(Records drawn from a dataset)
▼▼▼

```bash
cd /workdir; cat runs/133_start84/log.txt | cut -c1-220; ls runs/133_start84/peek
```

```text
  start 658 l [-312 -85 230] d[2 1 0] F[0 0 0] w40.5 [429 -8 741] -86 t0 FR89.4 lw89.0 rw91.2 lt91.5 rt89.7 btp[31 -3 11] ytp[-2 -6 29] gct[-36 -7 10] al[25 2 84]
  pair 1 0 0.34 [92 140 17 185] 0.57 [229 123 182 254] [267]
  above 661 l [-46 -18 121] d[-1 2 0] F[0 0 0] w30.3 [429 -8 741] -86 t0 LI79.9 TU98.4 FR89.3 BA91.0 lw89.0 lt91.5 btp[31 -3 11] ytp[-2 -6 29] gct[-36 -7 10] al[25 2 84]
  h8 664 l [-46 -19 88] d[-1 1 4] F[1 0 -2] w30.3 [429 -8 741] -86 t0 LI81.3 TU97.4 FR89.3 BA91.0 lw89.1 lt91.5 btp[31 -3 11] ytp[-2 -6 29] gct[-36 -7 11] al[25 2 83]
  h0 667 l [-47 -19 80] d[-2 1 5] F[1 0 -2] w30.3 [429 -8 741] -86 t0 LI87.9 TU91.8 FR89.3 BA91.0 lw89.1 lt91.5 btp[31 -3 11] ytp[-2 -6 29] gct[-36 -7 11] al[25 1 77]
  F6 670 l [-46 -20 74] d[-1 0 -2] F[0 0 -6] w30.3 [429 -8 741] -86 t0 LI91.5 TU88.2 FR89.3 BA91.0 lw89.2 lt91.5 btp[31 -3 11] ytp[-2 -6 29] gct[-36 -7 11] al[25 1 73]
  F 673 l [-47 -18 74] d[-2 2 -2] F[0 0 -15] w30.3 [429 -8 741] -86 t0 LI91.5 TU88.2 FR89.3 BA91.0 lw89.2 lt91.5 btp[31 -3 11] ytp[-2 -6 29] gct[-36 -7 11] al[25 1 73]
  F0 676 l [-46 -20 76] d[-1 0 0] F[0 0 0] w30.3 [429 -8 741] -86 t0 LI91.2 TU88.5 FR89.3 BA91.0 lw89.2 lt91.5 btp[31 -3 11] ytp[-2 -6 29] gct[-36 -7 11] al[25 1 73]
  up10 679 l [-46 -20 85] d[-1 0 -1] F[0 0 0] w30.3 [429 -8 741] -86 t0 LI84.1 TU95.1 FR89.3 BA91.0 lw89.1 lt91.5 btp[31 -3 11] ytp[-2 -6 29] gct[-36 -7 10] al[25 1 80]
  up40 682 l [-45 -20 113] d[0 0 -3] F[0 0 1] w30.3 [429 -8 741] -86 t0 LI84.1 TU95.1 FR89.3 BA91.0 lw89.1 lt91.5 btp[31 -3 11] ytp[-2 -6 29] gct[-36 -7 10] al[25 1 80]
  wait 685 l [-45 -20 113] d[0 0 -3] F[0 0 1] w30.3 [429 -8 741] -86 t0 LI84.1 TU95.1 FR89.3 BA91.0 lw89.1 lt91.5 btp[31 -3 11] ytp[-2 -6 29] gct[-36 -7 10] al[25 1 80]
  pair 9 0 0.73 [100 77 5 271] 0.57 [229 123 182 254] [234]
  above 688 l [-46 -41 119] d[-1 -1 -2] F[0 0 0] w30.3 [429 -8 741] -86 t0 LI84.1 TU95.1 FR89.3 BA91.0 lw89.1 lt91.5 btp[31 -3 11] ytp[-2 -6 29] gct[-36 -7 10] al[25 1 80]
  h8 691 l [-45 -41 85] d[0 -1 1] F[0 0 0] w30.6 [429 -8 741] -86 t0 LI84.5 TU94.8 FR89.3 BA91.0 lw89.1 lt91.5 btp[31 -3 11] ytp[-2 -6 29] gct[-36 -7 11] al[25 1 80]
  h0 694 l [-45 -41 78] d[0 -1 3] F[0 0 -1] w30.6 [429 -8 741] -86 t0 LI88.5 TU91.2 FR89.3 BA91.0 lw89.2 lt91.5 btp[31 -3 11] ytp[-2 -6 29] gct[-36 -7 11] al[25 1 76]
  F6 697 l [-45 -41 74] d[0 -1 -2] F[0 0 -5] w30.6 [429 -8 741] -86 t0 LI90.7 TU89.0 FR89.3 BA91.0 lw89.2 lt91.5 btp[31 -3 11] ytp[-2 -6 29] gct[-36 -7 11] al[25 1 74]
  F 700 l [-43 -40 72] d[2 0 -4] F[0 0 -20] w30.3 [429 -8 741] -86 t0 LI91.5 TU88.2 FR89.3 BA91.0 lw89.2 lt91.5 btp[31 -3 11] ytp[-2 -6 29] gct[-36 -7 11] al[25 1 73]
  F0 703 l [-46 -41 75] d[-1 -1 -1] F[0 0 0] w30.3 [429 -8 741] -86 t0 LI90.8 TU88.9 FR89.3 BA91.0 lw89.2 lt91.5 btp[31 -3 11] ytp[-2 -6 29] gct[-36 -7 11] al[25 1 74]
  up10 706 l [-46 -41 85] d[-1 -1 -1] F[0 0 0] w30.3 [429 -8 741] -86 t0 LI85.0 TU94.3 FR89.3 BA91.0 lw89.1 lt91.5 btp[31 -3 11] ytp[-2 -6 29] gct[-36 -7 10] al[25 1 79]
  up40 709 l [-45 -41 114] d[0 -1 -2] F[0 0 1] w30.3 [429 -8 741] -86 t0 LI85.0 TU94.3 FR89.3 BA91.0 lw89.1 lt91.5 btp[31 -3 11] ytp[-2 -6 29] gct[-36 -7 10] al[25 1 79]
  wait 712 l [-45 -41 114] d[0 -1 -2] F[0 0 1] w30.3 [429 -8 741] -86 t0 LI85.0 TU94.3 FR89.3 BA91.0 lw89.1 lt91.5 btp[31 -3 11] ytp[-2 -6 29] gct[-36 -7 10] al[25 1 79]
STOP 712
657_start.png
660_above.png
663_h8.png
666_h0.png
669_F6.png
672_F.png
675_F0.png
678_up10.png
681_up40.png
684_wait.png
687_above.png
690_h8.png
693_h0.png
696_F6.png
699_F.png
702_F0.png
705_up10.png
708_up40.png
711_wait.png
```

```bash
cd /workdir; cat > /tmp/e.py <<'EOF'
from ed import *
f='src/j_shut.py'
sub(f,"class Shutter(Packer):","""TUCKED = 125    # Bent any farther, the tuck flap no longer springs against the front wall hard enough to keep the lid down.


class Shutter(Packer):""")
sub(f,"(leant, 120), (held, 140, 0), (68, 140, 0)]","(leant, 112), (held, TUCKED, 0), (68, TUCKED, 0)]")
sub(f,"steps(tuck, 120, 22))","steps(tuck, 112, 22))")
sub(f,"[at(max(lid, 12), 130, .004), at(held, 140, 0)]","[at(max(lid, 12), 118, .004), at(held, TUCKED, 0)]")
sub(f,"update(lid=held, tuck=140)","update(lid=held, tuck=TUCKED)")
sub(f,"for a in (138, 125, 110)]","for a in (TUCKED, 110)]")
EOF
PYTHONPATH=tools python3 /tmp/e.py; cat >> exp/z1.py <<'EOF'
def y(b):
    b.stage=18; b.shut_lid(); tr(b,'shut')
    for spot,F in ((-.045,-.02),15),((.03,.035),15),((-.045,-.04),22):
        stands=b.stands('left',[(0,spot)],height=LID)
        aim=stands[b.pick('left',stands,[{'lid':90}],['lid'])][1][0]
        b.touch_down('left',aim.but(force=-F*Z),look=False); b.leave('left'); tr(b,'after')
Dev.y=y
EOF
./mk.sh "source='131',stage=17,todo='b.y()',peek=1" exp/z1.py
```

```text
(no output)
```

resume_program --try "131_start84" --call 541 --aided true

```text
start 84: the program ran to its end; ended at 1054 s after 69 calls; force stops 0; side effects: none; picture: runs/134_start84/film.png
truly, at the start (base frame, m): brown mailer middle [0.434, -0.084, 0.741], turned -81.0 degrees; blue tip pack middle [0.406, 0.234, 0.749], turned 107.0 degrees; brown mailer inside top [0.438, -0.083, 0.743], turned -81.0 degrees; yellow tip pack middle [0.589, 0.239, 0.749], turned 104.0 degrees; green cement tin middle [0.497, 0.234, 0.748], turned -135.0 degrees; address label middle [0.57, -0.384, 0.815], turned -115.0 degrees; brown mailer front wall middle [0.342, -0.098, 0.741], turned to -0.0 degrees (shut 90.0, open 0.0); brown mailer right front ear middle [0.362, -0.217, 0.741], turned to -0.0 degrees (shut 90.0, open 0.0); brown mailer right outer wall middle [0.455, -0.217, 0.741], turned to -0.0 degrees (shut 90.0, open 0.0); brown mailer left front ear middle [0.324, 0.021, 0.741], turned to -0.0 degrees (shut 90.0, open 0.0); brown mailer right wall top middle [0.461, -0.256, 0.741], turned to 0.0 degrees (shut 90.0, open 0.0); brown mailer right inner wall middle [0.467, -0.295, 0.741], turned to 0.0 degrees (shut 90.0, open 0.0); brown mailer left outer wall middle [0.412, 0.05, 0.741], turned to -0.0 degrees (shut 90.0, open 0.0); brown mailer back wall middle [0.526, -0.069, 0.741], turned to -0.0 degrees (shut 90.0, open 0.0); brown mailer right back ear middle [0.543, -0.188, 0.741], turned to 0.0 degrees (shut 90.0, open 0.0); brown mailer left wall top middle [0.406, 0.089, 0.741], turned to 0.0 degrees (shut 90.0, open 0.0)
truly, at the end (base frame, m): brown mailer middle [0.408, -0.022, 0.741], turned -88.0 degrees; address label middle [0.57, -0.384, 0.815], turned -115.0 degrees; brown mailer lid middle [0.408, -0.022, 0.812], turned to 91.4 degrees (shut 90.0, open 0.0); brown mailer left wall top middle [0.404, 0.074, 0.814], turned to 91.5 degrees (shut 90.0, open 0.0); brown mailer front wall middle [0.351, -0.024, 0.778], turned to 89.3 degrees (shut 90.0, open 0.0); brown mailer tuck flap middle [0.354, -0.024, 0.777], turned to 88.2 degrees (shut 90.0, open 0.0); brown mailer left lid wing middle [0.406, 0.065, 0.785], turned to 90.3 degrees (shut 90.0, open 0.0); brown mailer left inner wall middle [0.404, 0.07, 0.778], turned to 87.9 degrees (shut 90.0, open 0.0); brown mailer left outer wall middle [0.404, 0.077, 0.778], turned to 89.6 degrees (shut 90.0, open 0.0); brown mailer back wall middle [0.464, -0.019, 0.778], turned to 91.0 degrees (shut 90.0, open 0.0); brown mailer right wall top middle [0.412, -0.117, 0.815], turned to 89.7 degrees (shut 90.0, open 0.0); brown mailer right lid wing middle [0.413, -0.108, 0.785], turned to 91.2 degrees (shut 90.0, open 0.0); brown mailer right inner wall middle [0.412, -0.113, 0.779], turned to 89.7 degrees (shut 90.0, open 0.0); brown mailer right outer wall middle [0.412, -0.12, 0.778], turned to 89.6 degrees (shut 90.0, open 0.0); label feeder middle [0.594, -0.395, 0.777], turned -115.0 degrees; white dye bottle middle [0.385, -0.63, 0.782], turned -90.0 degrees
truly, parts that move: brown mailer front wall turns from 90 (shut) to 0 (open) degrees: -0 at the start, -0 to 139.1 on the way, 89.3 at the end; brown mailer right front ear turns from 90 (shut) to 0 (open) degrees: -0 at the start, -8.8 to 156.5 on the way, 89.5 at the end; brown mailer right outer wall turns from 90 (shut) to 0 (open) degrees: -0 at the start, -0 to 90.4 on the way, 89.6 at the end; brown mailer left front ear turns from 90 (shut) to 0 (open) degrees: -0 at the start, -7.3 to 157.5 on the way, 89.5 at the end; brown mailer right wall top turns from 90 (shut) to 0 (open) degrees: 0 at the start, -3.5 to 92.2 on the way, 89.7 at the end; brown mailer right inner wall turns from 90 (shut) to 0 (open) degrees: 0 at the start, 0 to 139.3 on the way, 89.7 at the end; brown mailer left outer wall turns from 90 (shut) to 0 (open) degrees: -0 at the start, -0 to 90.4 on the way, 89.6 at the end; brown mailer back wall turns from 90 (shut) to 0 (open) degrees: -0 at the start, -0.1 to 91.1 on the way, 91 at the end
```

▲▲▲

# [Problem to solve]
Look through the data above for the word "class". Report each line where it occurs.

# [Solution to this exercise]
sub(f,"class Shutter(Packer):","""TUCKED = 125    # Bent any farther, the tuck flap no longer springs against the front wall hard enough to keep the lid down.
class Shutter(Packer):""")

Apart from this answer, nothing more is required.